Key value for chemical safety assessment

Bioaccumulation potential:

no bioaccumulation potential

Additional information

The chemical and physiological properties of the pigment Chrome tin orchid cassiterite are characterised by inertness because of the specific synthetic process (calcination at high temperatures, approximately 1000°C), rendering the substance to be of a unique, stable crystalline structure in which all atoms are tightly bound and not prone to dissolution in environmental and physiological media. This manufacturing process leads to a very low bioaccessibility of the elements contained in the pigment. This has been investigated experimentally in vitro by simulating dissolution under physiological conditions considered to mimic the most relevant exposure routes (oral, dermal and inhalation), as follows:

 

1.) Gamble’s solution (GMB, pH 7.4) which mimics the interstitial fluid within the deep lung under normal health conditions,

2.) phosphate-buffered saline (PBS, pH 7.2), which is a standard physiological solution that mimics the ionic strength of human blood serum,

3.) artificial sweat (ASW, pH 6.5) which simulates the hypoosmolar fluid, linked to hyponatraemia (loss of Na+ from blood), which is excreted from the body upon sweating,

4.) artificial lysosomal fluid (ALF, pH 4.5), which simulates intracellular conditions in lung cells occurring in conjunction with phagocytosis and represents relatively harsh conditions and

5.) artificial gastric fluid (GST, pH 1.5), which mimics the very harsh digestion milieu of high acidity in the stomach.

 

Solubility of Cr from the pigment Chrome tin orchid cassiterite in physiological media was in a range of below LOD (GMB, ASW, PBS) and 0.097 µg/L (ALF) after 2 hours. After 24 hours a dissolution range from below LOD (PBS) - 0.084 µg/L (GST) was determined.

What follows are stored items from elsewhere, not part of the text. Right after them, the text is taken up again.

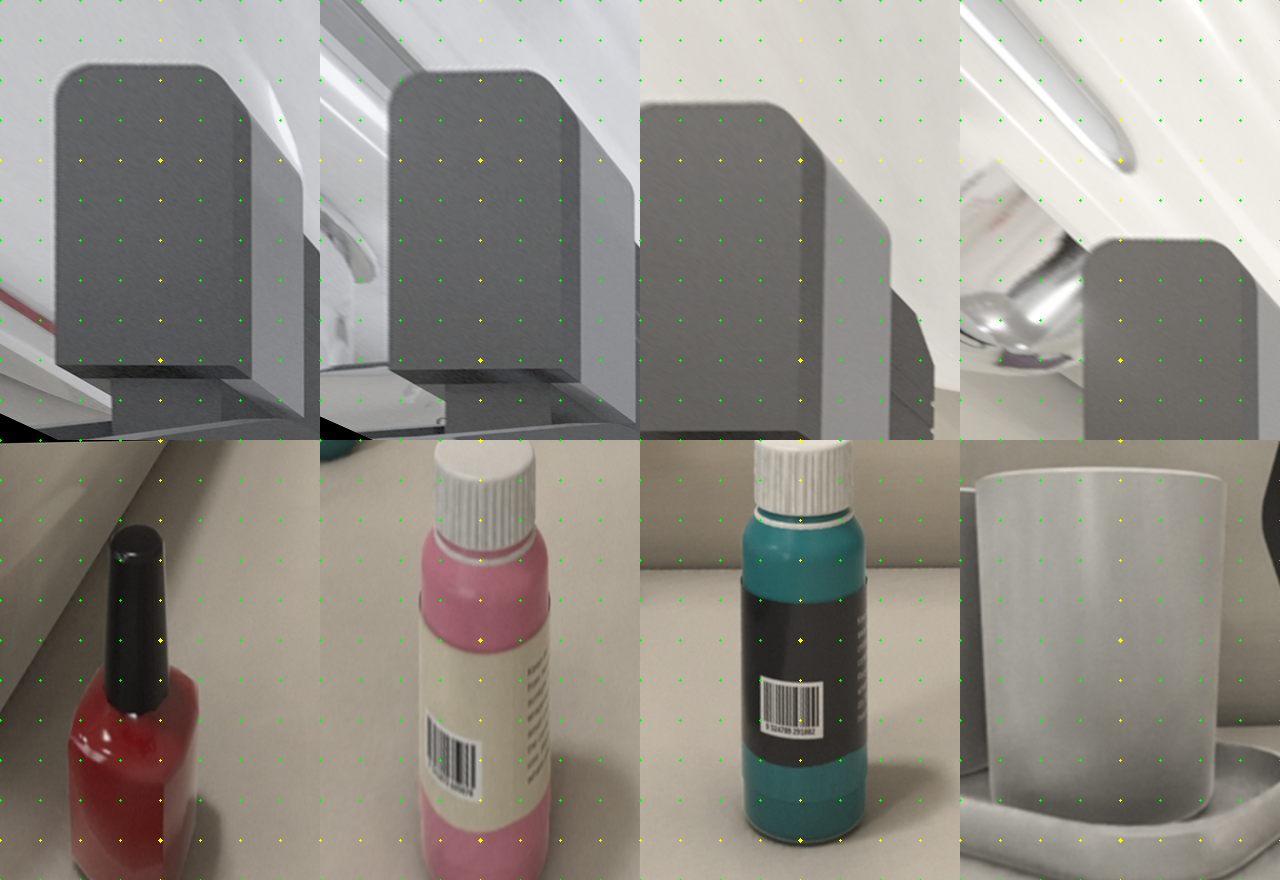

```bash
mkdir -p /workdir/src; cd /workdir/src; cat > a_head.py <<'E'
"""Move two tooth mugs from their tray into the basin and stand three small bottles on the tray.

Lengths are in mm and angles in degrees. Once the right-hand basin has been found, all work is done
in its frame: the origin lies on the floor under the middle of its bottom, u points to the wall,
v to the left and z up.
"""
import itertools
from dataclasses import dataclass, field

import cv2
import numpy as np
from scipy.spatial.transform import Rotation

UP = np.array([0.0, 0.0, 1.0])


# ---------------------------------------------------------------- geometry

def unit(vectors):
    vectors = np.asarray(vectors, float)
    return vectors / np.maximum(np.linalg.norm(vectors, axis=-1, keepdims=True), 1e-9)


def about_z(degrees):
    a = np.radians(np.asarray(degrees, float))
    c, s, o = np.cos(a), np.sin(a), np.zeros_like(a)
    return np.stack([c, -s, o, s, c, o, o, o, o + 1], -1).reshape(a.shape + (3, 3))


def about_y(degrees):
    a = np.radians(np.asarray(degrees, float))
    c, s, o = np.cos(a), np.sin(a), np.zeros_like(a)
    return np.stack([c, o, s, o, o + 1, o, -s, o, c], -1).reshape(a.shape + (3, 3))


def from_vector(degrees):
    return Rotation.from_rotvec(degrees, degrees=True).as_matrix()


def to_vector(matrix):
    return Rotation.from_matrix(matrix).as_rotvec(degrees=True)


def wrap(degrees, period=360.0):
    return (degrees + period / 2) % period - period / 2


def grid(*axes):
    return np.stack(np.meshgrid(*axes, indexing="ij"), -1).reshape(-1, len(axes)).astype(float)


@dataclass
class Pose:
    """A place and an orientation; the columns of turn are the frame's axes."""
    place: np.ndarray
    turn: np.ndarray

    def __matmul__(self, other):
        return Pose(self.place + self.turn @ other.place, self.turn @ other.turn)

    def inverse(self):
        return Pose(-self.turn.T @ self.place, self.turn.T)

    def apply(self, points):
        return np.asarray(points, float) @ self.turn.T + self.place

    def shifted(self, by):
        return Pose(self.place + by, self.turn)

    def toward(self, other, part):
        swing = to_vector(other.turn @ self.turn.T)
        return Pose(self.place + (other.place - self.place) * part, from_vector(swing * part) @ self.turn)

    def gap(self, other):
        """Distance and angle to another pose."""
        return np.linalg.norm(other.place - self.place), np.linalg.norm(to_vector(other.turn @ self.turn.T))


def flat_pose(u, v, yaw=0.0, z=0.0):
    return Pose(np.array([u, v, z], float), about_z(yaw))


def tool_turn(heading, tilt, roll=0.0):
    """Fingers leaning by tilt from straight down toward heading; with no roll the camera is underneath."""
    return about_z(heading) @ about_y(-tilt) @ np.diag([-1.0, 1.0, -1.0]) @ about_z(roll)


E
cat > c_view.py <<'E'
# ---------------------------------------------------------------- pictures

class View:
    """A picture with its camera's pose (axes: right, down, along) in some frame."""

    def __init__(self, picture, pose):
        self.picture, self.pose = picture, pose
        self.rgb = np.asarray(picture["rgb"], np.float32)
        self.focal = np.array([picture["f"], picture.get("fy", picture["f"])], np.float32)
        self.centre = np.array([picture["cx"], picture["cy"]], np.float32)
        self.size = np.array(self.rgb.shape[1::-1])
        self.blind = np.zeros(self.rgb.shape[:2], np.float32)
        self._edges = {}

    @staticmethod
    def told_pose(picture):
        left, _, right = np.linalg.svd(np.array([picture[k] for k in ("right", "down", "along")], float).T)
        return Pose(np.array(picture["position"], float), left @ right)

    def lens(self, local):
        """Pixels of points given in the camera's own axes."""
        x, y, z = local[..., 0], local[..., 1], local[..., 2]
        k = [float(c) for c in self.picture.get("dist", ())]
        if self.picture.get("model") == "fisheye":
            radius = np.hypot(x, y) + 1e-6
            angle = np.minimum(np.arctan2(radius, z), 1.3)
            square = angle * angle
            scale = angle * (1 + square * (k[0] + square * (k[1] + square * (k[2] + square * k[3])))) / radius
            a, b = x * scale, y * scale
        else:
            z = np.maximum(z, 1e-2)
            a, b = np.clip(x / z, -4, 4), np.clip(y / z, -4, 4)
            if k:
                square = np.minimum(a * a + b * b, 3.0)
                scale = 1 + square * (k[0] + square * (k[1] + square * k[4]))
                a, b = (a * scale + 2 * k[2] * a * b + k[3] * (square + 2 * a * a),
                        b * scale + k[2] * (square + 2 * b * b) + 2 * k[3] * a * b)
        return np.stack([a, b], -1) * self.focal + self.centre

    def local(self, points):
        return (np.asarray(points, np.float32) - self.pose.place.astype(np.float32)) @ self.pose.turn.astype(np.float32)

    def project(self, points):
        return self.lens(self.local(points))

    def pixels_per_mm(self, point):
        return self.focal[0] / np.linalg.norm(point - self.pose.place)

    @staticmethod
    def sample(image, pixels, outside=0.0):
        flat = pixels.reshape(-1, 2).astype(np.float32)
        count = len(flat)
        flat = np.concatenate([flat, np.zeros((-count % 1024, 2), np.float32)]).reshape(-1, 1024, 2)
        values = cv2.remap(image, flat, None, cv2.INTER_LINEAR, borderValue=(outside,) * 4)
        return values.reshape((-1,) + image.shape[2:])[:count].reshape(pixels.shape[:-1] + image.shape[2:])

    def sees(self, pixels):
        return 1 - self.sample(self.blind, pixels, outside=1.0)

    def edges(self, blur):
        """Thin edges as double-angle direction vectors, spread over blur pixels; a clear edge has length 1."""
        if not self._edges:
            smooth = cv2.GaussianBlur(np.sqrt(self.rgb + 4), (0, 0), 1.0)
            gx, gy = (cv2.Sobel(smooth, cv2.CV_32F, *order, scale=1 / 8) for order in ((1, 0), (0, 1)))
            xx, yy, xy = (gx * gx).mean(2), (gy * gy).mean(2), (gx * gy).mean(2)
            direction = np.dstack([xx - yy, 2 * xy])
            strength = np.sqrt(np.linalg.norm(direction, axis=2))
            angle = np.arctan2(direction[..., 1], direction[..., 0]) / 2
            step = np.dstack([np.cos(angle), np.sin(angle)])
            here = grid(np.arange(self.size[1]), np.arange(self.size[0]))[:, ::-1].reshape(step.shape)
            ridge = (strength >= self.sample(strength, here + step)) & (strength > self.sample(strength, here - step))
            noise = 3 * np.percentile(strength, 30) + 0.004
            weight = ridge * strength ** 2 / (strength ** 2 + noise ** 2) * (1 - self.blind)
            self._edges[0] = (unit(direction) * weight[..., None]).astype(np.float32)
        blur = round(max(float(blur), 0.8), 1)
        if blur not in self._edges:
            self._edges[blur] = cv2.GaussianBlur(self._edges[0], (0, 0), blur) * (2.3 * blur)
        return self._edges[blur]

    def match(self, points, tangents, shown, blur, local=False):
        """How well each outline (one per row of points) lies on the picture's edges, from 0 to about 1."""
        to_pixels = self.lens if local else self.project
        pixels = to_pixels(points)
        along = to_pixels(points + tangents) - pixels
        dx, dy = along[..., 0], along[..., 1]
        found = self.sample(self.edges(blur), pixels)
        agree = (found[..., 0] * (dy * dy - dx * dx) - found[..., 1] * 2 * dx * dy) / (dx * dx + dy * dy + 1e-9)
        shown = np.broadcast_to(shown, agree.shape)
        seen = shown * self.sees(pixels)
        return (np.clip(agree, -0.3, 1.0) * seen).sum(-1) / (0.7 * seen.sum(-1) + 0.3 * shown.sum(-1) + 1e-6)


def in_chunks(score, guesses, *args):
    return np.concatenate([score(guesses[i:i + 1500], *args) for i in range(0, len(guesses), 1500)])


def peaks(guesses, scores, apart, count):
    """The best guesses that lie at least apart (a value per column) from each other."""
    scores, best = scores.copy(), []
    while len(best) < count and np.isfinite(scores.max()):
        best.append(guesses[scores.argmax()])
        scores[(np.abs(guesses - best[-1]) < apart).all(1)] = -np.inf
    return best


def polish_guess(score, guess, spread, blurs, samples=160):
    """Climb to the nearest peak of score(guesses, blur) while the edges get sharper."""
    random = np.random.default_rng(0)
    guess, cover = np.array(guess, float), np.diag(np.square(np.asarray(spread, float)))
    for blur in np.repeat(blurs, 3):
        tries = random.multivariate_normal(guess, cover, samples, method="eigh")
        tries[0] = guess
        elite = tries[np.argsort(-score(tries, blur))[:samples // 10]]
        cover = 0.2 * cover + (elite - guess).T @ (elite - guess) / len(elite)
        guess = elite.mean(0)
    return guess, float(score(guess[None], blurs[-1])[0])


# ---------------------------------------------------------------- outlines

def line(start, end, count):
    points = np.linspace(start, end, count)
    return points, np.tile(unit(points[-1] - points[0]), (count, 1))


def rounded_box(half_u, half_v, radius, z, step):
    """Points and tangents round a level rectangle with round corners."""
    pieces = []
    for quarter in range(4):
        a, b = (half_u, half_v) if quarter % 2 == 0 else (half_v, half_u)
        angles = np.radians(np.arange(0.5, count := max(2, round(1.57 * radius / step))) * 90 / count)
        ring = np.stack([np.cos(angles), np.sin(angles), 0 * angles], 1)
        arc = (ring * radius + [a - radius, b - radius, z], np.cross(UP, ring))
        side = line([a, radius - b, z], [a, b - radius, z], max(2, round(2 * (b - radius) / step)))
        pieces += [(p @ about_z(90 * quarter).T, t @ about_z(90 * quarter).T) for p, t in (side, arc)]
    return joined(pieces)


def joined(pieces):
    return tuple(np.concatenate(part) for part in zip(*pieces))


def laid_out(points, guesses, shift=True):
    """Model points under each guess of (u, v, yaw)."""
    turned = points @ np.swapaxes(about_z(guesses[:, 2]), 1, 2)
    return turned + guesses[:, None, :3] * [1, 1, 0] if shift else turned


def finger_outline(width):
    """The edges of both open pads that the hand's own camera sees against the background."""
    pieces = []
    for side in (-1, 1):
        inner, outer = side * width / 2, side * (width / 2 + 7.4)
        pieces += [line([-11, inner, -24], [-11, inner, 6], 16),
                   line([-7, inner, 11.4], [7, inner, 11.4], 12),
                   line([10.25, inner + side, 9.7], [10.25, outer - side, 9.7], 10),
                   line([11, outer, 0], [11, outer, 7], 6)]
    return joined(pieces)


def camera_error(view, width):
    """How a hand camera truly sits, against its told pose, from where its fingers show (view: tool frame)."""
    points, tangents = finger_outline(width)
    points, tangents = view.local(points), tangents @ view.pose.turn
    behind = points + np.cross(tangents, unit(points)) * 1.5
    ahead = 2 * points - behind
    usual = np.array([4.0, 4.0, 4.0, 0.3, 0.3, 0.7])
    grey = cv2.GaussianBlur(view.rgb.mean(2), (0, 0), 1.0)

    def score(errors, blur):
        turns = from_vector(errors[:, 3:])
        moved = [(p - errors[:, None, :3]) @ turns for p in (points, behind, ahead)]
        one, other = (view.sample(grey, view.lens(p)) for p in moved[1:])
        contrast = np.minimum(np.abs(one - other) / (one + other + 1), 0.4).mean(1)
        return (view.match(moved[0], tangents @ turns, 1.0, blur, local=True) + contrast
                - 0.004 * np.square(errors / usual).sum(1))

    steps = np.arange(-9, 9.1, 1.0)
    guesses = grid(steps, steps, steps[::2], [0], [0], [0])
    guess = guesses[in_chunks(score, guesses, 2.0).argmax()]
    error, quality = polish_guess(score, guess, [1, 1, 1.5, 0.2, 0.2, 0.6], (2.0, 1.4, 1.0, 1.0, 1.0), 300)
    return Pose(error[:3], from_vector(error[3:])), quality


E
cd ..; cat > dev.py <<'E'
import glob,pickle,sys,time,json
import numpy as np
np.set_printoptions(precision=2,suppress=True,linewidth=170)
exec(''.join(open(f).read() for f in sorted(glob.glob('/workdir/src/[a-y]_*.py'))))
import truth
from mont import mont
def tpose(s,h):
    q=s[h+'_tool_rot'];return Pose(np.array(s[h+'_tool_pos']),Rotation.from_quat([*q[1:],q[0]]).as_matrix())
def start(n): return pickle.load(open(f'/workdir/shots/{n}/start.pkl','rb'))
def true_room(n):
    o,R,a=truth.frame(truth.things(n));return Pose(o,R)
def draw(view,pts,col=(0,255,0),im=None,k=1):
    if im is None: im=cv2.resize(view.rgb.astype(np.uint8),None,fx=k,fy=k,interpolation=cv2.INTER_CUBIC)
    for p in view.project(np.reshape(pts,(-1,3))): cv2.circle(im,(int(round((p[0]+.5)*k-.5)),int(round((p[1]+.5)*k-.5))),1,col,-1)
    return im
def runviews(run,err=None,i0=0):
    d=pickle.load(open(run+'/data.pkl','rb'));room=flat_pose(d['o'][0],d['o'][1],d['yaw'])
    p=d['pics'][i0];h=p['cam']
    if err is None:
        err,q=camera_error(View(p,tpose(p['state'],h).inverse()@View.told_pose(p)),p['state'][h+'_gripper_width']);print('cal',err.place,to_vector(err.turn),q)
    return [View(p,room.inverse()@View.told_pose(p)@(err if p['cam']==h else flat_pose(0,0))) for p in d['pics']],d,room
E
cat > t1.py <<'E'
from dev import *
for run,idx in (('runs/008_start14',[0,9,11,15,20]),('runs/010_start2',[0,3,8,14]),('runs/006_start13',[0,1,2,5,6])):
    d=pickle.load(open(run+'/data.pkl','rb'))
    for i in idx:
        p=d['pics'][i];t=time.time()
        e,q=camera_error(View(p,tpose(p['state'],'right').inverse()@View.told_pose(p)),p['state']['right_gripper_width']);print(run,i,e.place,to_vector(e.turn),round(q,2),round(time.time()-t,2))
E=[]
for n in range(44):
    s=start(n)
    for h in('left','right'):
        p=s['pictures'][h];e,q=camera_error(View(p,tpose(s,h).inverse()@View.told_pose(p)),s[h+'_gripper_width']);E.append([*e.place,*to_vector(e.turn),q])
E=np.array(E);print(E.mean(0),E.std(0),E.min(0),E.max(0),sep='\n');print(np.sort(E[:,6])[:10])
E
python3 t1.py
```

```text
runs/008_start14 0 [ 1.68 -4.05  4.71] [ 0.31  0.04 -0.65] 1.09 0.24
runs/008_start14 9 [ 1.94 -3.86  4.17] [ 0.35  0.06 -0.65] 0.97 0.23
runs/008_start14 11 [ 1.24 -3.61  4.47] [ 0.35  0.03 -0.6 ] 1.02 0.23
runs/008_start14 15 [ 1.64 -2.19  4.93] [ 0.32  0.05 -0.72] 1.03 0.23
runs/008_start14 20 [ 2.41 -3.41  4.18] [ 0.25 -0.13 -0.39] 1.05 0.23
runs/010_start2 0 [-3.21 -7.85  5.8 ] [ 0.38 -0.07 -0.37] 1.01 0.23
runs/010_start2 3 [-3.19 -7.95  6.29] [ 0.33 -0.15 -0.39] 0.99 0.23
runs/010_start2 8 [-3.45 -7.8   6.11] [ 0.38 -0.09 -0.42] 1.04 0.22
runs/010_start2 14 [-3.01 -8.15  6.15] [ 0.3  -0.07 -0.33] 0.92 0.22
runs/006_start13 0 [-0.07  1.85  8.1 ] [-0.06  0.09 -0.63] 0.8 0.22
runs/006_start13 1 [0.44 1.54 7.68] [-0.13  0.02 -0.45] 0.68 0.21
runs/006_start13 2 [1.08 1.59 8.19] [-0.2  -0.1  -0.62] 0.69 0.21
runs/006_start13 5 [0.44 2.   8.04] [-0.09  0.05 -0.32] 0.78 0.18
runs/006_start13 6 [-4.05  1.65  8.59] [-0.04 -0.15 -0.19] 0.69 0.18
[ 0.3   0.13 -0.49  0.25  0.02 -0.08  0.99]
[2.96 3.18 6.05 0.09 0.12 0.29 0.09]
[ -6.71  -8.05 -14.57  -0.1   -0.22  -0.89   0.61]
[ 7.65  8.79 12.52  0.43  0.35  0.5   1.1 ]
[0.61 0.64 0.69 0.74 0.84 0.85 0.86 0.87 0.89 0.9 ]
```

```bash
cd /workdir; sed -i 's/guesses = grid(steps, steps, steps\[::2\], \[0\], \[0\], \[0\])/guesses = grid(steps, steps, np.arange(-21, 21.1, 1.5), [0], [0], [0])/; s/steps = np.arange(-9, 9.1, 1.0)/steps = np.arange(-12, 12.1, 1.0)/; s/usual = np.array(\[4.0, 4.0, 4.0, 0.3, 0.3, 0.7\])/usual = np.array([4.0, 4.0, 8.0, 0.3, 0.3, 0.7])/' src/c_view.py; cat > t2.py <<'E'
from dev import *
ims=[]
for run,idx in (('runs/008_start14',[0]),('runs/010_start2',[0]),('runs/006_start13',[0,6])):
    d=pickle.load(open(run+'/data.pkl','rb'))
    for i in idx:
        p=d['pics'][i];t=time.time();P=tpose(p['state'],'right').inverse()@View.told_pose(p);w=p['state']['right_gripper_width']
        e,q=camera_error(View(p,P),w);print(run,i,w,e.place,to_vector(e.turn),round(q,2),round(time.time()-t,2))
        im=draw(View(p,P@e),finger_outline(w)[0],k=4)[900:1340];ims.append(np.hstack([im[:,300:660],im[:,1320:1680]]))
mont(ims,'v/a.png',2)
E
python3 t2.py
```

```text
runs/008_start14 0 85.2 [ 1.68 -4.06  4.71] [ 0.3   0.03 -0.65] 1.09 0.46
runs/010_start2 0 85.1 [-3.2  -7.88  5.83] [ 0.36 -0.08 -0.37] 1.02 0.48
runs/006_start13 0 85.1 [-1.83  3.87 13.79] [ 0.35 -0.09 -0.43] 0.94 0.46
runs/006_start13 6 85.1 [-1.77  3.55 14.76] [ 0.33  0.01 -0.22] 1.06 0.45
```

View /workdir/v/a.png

Solubility of Sn from the pigment Chrome tin orchid cassiterite in physiological media was in a range of below LOD (GMB, PBS) and 1.64 µg/L (ALF) after 2 hours. After 24 hours a dissolution range from below LOD (GMB) - 6.45 µg/L (ALF) was measured.

In conclusion, since the dissolved Cr and Sn concentrations from this pigment under simulated physiological conditions were below 0.84 µg/L and 6.45 µg/L (GST, ALF), respectively even at the highest loading of 0.1g/L, corresponding to a solubility of less than 0.008% after 24 hours, this pigment may reasonably be considered biologically inert.